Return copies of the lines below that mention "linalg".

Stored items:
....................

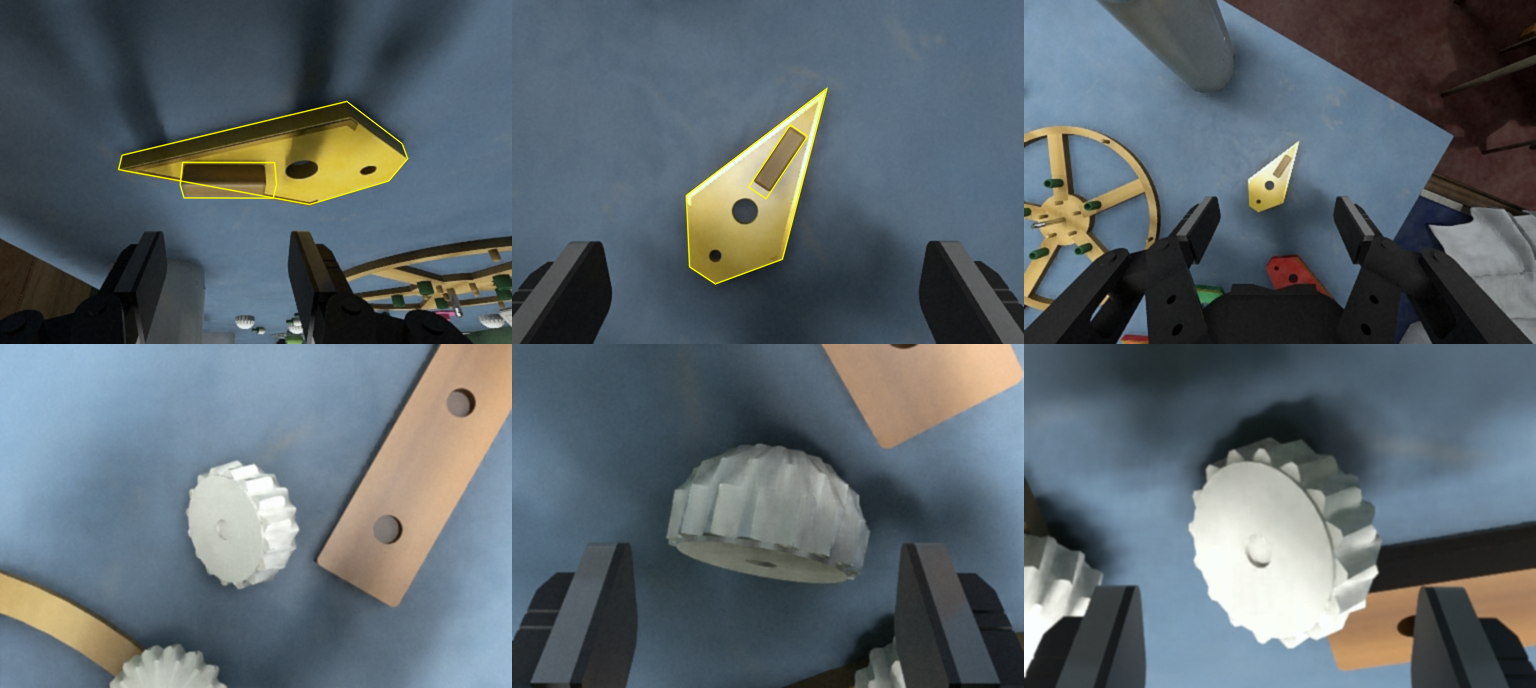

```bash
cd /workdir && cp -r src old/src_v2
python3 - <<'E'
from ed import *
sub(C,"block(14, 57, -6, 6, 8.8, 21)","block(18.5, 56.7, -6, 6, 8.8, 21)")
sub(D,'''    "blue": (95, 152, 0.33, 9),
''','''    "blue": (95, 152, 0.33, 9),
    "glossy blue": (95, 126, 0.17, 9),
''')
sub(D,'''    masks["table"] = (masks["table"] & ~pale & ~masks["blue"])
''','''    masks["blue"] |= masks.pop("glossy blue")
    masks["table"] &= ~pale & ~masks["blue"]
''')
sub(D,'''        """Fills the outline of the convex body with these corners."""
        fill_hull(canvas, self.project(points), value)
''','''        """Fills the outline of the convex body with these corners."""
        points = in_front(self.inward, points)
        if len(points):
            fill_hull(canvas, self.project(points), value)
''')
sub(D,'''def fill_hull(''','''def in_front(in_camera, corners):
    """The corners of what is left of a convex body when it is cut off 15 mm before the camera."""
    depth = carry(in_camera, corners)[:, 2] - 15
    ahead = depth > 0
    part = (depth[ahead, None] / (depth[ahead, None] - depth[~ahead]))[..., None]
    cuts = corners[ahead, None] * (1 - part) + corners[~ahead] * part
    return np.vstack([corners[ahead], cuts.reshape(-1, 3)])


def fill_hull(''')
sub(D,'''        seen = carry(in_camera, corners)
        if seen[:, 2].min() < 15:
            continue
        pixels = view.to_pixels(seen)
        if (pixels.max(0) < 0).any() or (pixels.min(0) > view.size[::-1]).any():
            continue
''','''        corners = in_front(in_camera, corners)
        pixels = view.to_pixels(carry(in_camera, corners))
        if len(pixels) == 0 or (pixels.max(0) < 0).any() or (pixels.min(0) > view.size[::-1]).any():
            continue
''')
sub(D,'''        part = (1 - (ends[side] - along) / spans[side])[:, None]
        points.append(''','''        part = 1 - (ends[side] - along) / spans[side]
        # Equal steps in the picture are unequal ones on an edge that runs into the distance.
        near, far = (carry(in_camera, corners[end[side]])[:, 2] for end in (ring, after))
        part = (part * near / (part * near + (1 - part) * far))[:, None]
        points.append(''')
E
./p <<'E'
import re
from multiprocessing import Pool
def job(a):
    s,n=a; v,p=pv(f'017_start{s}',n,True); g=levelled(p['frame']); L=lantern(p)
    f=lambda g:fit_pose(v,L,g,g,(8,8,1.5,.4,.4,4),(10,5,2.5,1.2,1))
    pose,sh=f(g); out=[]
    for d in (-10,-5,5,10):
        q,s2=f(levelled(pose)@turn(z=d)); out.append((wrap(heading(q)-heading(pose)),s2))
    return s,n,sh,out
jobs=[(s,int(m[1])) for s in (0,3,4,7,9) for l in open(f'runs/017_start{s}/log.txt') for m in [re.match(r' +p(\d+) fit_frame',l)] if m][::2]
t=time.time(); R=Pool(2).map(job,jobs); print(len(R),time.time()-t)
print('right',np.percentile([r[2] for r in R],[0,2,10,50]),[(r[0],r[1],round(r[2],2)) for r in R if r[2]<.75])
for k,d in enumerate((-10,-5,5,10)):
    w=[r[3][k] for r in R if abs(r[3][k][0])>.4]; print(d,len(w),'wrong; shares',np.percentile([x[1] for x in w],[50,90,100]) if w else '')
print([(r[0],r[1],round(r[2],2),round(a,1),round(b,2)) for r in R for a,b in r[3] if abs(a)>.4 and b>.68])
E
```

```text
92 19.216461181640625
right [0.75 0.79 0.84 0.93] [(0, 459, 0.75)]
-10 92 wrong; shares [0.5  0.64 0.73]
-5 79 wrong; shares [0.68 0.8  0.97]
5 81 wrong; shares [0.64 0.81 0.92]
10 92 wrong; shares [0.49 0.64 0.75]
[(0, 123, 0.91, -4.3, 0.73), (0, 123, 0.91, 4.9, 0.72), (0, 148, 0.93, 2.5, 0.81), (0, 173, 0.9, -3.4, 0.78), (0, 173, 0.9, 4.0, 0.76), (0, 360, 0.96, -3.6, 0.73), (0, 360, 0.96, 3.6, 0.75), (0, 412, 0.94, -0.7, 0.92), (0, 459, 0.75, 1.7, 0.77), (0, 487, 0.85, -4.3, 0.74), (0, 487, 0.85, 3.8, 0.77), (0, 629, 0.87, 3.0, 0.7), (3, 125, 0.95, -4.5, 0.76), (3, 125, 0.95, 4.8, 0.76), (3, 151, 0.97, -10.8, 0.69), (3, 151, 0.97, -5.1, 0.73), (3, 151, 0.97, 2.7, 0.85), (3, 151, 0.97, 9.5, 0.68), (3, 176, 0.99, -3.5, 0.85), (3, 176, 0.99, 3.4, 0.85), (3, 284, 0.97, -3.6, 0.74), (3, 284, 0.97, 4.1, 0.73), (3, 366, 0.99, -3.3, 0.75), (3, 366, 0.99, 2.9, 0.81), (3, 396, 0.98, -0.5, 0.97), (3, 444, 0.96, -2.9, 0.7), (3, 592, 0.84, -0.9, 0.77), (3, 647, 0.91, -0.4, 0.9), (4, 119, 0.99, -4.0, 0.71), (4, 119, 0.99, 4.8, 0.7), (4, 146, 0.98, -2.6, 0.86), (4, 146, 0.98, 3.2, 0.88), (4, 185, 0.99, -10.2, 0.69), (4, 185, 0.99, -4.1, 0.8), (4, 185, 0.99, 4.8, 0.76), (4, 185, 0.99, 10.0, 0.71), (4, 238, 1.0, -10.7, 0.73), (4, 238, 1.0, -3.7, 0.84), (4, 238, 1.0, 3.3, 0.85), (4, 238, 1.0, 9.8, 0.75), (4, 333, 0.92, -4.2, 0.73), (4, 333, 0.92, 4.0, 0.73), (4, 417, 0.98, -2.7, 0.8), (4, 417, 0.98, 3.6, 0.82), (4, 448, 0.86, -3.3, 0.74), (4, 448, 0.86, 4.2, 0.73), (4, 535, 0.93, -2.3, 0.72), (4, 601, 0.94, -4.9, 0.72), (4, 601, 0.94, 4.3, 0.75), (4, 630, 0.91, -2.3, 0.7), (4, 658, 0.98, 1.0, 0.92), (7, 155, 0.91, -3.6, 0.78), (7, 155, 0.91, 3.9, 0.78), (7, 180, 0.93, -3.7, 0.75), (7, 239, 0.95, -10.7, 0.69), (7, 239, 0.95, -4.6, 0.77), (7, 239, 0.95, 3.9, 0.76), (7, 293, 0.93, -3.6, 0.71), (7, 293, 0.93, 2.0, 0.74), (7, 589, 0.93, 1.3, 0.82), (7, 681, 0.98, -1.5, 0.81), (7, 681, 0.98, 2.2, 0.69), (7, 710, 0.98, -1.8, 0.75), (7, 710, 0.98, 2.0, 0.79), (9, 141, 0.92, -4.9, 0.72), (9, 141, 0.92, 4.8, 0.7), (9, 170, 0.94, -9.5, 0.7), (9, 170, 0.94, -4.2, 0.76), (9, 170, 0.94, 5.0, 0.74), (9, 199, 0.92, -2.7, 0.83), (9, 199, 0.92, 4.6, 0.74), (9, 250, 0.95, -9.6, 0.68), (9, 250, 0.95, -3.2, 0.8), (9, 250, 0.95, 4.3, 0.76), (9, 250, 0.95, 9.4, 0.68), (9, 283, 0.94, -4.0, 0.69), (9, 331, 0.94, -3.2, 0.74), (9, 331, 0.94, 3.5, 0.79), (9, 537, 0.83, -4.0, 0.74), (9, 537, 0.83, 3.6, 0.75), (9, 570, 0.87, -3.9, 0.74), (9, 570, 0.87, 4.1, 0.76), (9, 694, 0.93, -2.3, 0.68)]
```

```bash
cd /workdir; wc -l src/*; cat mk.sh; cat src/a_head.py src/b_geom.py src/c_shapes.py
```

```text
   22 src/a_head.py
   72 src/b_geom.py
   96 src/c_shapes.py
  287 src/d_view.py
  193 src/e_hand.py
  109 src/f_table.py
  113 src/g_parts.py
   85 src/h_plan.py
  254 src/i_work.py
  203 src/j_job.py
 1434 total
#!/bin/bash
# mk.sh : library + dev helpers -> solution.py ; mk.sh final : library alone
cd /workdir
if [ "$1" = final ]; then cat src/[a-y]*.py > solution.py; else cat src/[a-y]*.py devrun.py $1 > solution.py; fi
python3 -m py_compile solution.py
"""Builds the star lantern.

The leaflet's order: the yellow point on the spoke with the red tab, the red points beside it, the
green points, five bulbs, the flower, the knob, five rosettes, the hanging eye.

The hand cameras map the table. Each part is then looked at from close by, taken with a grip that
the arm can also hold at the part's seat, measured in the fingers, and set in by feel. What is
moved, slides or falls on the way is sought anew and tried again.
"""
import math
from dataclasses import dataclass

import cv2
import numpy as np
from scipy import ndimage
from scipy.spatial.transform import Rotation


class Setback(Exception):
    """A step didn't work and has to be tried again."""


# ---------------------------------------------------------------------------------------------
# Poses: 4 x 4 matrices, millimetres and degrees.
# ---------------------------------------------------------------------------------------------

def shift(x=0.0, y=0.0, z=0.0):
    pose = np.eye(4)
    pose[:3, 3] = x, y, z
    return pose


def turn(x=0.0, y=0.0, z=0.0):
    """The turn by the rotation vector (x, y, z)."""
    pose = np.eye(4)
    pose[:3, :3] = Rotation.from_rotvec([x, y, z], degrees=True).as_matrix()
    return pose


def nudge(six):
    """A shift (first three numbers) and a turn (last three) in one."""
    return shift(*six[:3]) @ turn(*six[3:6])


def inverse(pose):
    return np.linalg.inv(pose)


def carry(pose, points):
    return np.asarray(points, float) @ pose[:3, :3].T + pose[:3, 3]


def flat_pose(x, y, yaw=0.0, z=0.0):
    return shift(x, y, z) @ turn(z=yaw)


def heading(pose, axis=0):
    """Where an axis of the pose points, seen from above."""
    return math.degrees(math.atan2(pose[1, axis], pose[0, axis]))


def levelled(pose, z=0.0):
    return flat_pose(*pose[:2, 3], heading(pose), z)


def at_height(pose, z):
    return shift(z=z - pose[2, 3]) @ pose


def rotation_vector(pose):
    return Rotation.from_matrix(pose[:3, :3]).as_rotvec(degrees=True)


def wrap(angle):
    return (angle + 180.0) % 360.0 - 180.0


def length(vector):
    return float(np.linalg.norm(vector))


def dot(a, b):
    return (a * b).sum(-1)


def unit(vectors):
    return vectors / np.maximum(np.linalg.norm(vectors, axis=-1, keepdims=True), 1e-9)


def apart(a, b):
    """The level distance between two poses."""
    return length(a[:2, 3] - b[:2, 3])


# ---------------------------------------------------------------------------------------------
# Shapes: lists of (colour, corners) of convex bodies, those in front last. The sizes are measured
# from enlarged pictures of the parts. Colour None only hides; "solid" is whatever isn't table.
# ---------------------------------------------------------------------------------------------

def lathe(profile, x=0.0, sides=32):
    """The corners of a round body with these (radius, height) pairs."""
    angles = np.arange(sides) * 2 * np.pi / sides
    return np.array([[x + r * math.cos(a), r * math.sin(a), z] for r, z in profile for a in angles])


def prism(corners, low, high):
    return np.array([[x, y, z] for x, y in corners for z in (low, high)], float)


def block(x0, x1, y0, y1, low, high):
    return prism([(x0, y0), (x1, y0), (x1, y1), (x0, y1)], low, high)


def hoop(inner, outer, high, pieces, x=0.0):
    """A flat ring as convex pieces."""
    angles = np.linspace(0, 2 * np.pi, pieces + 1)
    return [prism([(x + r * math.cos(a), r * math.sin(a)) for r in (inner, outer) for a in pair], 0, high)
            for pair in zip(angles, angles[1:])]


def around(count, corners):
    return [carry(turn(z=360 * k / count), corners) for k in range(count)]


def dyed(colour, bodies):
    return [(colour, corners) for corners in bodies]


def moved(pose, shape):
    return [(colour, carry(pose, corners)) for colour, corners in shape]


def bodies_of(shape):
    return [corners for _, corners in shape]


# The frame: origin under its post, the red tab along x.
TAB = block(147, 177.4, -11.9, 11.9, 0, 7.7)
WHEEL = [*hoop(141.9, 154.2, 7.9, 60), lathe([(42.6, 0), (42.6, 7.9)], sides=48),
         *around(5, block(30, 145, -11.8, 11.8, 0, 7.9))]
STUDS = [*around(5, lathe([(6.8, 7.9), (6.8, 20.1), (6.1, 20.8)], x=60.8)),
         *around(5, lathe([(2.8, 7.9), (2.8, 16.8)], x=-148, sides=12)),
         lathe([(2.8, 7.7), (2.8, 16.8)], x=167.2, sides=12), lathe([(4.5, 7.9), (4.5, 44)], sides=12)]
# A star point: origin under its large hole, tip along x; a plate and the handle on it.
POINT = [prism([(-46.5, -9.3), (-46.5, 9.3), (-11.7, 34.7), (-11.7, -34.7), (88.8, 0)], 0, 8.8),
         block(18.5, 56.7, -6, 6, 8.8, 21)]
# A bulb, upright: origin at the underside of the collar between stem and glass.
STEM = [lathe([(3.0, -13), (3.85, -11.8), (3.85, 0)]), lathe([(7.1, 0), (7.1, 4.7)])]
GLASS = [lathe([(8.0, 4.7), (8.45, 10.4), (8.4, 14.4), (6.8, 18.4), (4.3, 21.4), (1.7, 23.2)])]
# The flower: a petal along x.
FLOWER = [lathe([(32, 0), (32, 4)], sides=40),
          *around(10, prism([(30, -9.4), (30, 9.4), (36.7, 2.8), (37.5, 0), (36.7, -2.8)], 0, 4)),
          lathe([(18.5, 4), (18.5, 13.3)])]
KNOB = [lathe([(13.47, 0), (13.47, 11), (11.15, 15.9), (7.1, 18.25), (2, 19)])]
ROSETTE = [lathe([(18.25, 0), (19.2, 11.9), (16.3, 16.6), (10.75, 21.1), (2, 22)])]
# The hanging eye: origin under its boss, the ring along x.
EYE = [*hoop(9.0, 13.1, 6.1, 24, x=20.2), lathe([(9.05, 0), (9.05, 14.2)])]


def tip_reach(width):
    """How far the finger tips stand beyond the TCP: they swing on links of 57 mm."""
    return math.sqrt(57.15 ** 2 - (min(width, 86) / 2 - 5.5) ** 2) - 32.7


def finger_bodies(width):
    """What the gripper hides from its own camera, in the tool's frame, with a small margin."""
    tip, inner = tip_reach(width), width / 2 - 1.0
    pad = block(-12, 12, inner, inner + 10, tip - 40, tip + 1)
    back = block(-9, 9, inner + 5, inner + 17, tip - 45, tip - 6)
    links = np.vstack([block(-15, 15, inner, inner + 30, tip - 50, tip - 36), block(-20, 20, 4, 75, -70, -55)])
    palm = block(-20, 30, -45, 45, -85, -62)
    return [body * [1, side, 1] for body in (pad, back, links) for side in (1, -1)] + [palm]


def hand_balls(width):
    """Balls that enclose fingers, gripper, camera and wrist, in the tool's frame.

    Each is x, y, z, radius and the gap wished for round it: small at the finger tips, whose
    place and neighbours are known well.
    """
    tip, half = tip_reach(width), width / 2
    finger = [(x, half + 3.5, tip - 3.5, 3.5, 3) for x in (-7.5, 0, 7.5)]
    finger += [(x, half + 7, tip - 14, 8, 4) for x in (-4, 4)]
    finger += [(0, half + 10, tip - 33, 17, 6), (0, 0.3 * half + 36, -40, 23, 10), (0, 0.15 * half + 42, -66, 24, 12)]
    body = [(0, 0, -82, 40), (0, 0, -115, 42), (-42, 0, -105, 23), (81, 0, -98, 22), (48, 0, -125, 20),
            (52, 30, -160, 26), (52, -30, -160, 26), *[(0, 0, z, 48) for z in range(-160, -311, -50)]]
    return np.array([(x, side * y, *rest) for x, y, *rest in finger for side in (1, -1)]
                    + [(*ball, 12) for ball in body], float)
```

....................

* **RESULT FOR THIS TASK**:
    return np.linalg.inv(pose)
    return float(np.linalg.norm(vector))
    return vectors / np.maximum(np.linalg.norm(vectors, axis=-1, keepdims=True), 1e-9)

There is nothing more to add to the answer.